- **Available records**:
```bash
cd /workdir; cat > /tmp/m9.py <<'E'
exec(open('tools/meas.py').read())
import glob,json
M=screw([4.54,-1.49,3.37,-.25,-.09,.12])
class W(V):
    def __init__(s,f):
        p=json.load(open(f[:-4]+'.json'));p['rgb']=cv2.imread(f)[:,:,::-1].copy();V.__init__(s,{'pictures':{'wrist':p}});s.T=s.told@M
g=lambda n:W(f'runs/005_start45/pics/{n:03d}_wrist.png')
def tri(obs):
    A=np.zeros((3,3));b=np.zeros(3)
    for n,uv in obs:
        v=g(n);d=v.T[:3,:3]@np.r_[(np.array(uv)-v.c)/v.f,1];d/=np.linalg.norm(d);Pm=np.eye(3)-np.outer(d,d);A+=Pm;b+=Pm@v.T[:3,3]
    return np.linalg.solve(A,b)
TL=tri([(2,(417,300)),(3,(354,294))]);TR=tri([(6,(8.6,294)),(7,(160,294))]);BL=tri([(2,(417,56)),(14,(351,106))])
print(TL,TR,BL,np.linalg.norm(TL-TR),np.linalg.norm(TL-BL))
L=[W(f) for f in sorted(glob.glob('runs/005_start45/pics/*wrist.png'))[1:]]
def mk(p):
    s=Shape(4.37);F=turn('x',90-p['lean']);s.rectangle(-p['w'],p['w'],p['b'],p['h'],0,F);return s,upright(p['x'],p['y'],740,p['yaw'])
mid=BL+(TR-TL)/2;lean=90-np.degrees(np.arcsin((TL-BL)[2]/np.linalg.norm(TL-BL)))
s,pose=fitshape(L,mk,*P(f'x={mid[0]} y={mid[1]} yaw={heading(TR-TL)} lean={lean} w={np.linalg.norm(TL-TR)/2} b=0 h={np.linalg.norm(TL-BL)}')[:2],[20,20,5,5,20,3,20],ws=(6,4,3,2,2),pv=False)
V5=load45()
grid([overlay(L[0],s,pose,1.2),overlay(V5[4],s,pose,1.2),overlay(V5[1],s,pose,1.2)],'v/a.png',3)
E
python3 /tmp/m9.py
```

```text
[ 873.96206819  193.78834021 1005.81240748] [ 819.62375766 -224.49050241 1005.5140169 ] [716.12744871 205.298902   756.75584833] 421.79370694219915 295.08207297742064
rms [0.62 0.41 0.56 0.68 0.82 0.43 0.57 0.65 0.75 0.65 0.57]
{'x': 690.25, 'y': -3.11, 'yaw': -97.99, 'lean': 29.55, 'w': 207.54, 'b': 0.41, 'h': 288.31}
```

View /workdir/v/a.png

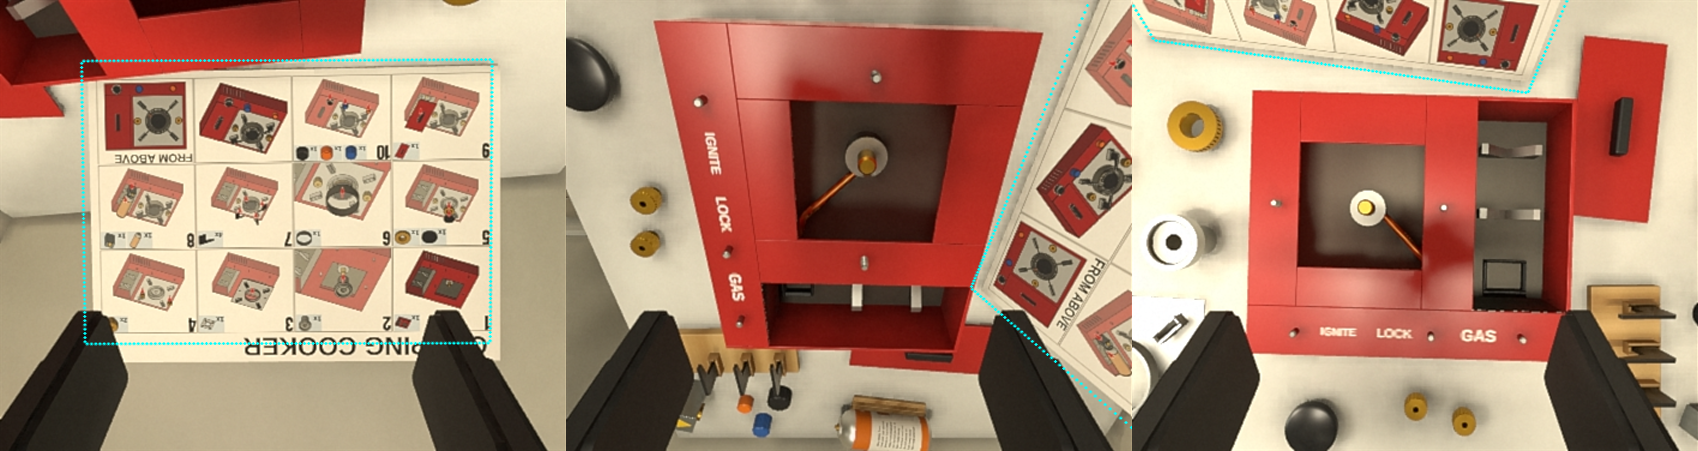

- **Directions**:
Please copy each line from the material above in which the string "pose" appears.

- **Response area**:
s,pose=fitshape(L,mk,*P(f'x={mid[0]} y={mid[1]} yaw={heading(TR-TL)} lean={lean} w={np.linalg.norm(TL-TR)/2} b=0 h={np.linalg.norm(TL-BL)}')[:2],[20,20,5,5,20,3,20],ws=(6,4,3,2,2),pv=False)
grid([overlay(L[0],s,pose,1.2),overlay(V5[4],s,pose,1.2),overlay(V5[1],s,pose,1.2)],'v/a.png',3)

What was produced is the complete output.